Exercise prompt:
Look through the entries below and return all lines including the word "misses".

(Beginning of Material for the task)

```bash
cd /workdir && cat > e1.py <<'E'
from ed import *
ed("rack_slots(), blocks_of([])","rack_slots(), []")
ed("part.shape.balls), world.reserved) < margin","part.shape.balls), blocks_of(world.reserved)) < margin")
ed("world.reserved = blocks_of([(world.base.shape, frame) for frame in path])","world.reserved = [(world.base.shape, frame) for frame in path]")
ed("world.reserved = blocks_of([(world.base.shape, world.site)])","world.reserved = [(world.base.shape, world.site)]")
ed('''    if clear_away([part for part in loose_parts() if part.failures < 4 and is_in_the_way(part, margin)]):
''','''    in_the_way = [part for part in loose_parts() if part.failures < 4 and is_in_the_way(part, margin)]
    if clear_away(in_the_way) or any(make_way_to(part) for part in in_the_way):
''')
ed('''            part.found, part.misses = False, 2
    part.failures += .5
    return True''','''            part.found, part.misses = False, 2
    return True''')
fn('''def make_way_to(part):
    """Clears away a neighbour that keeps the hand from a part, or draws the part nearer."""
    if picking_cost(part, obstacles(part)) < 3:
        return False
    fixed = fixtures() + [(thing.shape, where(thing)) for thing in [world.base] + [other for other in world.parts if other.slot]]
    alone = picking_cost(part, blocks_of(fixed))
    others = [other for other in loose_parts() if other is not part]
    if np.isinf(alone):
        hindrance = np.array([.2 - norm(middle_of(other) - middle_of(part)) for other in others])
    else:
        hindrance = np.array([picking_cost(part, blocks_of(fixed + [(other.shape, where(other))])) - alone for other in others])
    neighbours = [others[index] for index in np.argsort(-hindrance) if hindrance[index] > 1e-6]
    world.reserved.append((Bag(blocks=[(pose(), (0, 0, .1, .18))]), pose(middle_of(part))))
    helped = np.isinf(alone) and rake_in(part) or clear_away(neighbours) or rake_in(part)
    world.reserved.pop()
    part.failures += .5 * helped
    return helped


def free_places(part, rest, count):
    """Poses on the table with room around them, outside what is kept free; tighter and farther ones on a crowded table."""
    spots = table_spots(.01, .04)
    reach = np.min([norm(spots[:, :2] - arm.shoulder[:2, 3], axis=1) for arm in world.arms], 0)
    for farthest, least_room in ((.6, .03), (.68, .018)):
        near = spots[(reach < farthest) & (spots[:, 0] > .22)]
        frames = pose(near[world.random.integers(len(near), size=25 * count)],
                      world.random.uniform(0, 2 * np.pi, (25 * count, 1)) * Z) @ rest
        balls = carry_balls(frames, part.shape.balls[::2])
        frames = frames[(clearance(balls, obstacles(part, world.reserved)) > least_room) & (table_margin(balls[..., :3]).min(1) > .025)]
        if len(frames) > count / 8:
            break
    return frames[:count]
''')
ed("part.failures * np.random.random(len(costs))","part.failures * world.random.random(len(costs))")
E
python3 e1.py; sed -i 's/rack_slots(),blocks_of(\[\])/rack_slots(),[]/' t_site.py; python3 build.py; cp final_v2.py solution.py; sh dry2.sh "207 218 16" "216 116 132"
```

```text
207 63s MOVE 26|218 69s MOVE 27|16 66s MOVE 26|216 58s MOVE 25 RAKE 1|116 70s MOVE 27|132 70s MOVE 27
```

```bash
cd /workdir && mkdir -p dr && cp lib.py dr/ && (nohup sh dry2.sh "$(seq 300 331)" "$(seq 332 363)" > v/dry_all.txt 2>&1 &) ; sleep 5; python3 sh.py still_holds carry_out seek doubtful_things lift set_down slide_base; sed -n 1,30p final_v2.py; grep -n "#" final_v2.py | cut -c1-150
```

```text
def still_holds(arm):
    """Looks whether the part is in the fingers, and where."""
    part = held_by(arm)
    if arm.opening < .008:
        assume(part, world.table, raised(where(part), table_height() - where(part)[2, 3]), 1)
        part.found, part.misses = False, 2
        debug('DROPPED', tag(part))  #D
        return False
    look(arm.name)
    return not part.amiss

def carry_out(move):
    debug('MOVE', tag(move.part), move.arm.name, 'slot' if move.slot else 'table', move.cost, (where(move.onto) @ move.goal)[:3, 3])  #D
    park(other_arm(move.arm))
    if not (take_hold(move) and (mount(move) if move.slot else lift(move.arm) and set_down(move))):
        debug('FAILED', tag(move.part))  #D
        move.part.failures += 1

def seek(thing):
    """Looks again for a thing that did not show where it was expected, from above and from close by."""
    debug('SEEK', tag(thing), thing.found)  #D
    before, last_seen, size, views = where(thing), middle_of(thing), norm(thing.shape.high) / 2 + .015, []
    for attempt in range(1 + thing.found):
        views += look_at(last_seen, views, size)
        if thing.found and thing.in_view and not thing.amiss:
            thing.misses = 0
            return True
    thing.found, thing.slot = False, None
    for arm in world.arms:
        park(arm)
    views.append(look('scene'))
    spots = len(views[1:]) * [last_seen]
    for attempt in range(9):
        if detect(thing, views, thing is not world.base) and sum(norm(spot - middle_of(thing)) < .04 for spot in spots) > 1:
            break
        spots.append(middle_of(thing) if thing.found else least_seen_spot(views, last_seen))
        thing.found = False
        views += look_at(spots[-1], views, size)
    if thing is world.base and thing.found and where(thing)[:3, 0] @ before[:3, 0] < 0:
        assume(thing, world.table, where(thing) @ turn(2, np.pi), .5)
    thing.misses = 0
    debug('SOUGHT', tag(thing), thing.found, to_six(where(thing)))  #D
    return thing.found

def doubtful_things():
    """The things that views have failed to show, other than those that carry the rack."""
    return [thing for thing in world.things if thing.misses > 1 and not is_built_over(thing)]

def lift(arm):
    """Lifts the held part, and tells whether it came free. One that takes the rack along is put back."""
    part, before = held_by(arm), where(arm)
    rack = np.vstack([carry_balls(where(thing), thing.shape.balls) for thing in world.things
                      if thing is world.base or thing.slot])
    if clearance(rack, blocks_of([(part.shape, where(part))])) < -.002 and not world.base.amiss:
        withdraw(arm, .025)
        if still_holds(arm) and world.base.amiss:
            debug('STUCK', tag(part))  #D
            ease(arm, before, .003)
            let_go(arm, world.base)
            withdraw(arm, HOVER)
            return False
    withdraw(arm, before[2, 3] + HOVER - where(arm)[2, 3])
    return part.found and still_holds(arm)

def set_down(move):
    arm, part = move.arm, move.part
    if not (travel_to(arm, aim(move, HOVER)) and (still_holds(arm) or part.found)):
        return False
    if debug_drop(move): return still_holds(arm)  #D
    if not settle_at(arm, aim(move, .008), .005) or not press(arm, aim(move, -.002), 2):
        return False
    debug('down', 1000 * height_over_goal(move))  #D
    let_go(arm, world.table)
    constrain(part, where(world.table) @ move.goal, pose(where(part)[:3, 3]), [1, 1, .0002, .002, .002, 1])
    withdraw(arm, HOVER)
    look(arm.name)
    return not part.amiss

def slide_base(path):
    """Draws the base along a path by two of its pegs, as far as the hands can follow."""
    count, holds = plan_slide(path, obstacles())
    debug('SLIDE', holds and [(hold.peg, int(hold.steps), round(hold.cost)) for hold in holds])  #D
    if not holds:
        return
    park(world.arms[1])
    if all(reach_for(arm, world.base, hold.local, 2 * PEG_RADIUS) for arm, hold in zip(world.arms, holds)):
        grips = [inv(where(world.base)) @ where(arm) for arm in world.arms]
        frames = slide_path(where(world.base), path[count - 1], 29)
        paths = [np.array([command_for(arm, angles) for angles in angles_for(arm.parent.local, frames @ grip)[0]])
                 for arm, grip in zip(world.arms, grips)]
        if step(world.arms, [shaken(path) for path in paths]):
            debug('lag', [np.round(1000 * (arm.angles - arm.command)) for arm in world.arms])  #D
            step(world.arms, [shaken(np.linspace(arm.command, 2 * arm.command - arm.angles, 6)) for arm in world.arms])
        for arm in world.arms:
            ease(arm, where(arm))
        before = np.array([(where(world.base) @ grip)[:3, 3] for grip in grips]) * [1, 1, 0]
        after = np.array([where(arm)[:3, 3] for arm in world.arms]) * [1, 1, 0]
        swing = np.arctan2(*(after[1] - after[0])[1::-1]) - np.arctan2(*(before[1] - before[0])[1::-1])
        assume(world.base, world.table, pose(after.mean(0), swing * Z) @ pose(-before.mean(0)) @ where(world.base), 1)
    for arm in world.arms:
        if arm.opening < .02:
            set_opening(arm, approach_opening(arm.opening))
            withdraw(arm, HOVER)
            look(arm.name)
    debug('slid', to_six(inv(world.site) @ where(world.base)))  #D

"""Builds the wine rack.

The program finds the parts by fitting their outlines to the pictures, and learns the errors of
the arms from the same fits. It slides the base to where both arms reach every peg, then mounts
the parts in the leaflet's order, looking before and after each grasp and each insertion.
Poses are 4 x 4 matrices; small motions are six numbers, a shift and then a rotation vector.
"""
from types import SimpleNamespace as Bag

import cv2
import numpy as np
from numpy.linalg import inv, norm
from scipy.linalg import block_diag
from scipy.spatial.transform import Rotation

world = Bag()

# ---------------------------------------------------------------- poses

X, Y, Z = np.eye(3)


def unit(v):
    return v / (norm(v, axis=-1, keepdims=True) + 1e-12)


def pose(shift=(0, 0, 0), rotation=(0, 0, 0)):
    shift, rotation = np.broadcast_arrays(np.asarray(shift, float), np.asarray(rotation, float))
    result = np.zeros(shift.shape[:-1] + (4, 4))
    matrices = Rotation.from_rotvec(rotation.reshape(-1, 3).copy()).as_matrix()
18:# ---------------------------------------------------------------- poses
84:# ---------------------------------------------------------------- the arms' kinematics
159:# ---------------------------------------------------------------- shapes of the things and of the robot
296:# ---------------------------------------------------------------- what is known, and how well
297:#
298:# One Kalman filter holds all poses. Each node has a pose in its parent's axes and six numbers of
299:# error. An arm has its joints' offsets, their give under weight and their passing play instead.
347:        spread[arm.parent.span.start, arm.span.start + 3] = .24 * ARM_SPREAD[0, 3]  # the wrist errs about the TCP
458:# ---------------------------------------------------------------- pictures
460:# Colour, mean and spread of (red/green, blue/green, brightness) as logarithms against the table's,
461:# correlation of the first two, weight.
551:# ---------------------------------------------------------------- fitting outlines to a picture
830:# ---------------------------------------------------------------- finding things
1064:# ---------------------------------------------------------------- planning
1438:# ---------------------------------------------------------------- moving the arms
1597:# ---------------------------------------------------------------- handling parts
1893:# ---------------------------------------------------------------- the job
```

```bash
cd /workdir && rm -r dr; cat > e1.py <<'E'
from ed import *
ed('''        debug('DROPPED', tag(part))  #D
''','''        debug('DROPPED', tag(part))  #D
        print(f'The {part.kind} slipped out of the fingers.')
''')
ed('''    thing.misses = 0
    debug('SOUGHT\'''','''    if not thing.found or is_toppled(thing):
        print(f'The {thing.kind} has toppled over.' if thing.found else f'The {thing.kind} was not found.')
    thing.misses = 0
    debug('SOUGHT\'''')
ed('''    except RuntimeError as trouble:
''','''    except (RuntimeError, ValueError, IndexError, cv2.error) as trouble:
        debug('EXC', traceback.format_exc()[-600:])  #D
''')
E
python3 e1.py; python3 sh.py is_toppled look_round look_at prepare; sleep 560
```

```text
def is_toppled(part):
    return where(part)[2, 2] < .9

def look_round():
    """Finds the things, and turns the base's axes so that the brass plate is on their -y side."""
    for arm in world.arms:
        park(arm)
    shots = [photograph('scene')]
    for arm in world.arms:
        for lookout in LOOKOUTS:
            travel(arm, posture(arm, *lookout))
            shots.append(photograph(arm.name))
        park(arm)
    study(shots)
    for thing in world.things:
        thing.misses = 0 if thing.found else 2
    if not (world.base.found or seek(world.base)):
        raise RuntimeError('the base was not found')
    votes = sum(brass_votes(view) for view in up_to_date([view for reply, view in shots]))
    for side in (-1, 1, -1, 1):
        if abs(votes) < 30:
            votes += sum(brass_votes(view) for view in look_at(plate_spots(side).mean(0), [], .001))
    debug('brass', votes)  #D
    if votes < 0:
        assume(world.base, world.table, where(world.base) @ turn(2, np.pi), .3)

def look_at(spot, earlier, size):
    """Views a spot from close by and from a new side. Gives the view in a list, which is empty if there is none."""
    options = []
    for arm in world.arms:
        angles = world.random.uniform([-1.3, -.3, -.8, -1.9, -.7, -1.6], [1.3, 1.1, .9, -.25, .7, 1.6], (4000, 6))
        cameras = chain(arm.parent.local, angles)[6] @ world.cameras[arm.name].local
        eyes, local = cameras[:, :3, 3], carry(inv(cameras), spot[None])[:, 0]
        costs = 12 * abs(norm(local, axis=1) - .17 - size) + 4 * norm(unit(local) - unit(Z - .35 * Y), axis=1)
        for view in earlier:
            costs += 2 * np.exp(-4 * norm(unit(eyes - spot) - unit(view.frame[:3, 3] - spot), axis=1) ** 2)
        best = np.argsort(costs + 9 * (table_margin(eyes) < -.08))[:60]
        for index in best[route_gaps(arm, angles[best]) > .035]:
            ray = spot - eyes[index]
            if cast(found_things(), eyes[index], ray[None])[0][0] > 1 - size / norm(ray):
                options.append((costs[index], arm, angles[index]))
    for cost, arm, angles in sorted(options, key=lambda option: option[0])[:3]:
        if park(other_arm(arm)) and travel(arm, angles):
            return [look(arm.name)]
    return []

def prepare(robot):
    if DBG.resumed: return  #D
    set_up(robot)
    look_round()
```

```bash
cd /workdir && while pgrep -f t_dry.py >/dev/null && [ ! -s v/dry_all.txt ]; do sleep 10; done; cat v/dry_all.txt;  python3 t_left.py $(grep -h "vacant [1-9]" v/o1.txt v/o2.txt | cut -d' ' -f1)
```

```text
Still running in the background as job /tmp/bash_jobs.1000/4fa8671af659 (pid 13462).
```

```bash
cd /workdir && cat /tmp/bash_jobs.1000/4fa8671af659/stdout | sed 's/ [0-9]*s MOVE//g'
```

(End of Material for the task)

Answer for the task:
ed('''            part.found, part.misses = False, 2
    return True''','''            part.found, part.misses = False, 2
        part.found, part.misses = False, 2
            thing.misses = 0
    thing.misses = 0
    return [thing for thing in world.things if thing.misses > 1 and not is_built_over(thing)]
ed('''    thing.misses = 0
    thing.misses = 0
        thing.misses = 0 if thing.found else 2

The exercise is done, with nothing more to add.